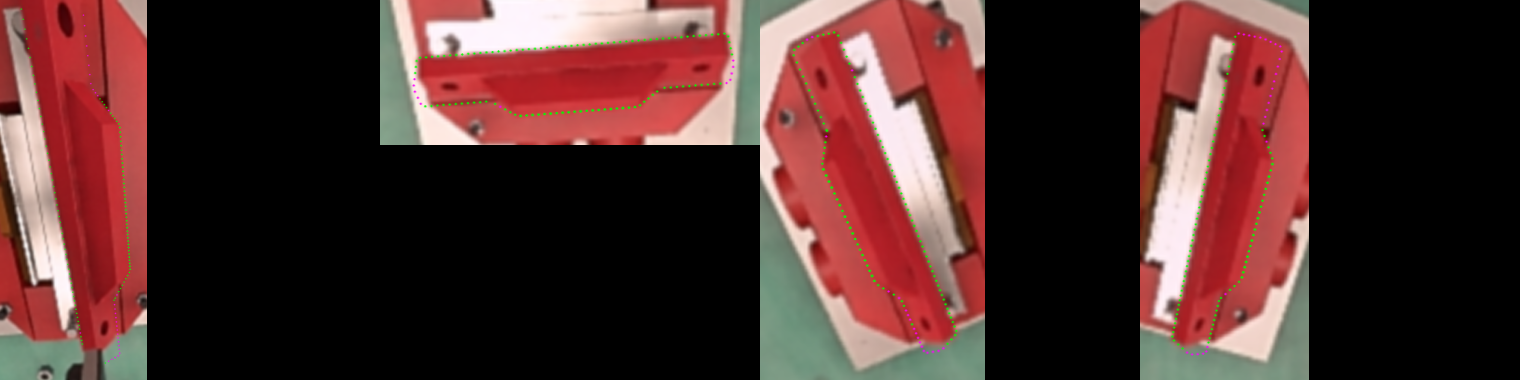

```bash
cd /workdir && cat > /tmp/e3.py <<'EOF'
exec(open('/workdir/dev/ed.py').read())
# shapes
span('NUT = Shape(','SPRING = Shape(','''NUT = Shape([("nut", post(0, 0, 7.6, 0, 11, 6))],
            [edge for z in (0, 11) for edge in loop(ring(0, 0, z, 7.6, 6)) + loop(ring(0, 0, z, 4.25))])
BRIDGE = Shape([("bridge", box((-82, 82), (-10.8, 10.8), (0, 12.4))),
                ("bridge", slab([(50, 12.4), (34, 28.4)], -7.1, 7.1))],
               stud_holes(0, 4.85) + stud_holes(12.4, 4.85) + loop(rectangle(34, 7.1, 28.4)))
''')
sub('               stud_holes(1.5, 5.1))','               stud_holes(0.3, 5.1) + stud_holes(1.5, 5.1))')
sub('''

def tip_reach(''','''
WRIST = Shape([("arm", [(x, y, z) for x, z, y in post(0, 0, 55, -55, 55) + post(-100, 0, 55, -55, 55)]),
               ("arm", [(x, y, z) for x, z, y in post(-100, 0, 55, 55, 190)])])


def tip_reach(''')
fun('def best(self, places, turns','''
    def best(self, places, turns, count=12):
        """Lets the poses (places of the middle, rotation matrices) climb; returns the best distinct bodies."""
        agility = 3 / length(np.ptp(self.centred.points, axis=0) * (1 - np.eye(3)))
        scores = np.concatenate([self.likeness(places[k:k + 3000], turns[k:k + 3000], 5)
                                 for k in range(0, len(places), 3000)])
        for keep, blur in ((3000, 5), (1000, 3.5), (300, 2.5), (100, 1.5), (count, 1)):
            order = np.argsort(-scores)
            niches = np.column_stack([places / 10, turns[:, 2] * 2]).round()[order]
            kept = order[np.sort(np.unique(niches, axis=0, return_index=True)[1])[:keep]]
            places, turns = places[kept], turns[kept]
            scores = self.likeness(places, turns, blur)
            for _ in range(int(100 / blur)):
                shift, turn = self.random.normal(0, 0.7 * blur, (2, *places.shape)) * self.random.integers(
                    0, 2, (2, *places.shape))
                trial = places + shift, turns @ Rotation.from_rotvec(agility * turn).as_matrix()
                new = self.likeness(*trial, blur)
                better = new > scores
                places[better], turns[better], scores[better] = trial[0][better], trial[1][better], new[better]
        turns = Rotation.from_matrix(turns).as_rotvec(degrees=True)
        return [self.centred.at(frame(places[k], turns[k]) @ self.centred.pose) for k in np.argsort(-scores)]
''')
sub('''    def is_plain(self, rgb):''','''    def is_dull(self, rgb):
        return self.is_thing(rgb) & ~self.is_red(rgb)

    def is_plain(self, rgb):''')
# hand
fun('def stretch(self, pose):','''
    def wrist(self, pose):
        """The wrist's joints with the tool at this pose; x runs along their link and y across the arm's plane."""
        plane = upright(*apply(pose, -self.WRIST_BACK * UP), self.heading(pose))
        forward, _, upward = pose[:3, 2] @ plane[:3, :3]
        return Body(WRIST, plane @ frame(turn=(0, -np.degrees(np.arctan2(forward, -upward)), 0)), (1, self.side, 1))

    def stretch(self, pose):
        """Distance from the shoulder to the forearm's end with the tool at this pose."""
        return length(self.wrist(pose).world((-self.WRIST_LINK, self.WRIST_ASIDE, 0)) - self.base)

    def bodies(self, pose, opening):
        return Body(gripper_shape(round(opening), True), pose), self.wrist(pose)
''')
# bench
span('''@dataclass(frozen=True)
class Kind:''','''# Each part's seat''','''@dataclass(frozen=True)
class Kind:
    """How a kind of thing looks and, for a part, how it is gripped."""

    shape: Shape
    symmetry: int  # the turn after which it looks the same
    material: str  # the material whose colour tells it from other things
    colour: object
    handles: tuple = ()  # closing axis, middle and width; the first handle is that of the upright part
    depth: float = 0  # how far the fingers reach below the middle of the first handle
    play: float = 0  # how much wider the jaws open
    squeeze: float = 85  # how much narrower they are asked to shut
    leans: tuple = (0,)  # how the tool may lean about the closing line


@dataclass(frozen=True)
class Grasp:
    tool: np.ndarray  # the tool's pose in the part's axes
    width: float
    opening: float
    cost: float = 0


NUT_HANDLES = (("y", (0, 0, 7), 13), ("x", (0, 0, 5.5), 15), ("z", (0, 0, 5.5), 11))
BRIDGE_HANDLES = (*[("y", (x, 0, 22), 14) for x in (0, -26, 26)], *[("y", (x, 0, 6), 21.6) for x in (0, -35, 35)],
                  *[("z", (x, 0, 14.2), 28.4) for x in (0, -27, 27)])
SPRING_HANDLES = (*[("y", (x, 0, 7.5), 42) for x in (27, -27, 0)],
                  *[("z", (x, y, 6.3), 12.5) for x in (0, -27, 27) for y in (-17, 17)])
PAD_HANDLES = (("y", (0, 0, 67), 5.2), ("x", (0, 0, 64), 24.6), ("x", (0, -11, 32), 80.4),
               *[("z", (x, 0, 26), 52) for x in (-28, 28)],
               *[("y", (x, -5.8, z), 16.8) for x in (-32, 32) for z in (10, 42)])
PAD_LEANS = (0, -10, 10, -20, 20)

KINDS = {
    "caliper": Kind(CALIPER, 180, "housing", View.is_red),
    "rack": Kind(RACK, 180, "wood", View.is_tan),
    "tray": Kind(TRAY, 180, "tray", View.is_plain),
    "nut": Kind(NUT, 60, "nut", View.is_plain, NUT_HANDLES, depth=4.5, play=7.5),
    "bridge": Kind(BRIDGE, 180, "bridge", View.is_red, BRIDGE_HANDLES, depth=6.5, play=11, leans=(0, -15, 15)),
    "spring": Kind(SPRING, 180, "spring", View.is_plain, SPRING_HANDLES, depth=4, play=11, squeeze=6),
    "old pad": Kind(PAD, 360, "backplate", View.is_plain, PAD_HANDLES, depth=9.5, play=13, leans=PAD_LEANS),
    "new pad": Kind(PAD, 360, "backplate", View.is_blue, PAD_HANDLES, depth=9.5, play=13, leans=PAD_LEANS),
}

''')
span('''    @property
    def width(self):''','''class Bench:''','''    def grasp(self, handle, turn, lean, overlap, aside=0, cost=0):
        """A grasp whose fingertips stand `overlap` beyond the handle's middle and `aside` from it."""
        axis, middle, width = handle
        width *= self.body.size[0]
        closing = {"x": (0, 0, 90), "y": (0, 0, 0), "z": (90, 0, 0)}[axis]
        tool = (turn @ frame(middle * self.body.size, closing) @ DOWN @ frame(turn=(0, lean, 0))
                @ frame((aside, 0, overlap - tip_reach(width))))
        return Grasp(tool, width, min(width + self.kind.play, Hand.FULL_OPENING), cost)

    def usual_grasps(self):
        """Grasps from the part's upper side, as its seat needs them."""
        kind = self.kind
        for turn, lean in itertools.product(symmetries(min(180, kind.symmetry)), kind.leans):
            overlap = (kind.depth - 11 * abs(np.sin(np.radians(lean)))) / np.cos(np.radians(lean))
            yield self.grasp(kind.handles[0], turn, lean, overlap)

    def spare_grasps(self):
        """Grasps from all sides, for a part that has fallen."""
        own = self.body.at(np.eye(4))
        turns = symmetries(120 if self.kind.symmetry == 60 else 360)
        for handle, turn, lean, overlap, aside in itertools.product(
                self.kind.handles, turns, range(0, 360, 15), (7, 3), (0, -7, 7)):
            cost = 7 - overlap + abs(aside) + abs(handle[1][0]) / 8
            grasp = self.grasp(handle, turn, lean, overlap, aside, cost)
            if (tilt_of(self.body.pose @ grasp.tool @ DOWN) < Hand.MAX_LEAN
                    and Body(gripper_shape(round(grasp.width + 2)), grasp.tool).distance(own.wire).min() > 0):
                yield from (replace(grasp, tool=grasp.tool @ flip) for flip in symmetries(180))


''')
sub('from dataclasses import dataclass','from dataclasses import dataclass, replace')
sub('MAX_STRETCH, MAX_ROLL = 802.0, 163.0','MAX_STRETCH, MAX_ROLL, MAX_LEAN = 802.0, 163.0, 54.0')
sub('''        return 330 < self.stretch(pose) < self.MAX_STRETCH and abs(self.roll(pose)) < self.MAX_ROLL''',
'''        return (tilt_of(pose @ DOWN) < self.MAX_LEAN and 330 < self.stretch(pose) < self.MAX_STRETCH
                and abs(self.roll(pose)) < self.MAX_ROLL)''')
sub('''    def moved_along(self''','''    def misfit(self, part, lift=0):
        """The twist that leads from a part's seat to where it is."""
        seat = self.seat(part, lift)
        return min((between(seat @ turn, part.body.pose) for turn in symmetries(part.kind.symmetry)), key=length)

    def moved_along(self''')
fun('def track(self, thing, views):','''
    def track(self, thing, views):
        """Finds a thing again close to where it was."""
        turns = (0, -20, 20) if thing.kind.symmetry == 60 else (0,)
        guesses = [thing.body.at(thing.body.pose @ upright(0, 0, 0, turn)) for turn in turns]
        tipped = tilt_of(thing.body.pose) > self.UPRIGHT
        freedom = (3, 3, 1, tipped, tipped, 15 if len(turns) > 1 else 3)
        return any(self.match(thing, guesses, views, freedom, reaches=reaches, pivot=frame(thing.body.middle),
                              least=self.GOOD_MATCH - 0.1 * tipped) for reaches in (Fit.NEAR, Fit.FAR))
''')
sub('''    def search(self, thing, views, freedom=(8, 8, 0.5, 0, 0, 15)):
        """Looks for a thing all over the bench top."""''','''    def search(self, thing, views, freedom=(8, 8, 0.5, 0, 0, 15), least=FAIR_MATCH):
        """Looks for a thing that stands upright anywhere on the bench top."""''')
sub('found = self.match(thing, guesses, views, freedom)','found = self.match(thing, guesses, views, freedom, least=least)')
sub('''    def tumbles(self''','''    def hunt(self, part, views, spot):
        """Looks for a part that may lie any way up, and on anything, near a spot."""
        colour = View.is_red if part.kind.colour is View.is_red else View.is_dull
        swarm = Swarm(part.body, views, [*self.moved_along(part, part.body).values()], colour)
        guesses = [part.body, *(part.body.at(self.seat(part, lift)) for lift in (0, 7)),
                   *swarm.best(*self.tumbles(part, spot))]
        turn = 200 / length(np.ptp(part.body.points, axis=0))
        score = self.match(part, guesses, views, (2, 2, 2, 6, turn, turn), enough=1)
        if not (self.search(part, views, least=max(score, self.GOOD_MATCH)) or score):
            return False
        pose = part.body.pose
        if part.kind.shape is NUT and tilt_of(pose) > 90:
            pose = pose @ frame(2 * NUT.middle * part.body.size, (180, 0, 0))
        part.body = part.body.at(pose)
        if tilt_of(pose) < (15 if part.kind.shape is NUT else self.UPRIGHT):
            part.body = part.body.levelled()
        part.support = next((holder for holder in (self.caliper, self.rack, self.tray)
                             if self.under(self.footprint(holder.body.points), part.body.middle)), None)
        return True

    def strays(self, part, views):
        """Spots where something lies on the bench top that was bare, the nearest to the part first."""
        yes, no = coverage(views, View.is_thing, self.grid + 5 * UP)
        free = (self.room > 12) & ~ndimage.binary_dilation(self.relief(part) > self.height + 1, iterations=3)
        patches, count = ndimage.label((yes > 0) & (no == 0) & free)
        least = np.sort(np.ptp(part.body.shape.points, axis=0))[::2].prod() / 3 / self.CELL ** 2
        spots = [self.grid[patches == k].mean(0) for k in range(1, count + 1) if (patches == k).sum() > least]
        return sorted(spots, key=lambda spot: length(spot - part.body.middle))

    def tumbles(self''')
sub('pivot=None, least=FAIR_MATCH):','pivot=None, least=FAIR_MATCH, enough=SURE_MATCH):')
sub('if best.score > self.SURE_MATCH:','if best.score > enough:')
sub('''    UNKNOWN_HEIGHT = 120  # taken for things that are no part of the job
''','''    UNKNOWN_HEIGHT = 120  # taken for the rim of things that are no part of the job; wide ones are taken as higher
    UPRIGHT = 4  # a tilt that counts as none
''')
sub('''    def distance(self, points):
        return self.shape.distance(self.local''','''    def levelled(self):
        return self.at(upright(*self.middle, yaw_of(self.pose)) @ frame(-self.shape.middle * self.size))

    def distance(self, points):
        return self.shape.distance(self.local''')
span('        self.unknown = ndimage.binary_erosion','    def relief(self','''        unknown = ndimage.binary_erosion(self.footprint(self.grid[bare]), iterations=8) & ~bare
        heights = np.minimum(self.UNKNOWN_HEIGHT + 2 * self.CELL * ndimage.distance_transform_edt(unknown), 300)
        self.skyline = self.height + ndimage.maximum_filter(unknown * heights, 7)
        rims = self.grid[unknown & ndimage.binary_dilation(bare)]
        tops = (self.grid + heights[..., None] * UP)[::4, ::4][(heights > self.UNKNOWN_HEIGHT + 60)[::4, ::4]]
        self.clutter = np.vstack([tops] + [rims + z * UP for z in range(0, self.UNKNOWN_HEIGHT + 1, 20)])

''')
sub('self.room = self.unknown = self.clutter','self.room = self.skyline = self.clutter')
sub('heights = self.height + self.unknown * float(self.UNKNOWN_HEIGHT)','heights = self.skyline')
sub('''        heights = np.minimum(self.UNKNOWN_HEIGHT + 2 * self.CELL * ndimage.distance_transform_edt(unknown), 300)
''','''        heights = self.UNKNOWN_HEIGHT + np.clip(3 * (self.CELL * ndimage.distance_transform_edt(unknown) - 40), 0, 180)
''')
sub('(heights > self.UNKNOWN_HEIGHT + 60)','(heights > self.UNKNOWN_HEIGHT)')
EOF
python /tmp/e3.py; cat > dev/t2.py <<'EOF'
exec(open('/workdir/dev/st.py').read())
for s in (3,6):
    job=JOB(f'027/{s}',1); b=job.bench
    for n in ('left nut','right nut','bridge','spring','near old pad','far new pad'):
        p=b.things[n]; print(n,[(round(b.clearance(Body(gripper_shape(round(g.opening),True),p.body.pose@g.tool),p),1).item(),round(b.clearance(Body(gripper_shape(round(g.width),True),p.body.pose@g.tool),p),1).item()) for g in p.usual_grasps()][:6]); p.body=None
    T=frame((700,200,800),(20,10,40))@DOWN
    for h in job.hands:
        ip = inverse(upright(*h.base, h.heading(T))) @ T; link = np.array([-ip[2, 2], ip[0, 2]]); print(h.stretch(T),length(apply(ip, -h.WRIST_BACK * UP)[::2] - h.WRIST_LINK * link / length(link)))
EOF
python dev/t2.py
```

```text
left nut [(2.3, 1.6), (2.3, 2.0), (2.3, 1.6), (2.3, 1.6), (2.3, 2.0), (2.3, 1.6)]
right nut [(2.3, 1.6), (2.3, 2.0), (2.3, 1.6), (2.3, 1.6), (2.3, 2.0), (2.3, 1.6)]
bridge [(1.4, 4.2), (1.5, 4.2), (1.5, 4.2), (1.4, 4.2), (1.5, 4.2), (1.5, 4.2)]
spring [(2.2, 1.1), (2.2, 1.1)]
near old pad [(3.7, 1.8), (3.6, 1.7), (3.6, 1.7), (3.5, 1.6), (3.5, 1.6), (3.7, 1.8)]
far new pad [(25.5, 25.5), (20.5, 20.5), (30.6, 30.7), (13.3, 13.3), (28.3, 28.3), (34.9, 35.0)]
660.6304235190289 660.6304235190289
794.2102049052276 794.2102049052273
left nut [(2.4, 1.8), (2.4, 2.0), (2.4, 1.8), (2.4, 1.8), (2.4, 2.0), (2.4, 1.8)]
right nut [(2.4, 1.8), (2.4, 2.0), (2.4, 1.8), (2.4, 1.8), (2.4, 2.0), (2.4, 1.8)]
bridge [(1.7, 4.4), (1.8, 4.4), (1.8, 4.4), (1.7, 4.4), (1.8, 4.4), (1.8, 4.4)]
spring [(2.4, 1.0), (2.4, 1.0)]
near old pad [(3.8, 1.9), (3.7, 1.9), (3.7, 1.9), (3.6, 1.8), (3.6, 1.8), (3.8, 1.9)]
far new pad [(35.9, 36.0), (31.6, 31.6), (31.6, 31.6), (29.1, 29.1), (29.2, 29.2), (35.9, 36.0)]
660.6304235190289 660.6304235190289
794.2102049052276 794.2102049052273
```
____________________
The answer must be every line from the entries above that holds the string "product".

        for turn, lean in itertools.product(symmetries(min(180, kind.symmetry)), kind.leans):
        for handle, turn, lean, overlap, aside in itertools.product(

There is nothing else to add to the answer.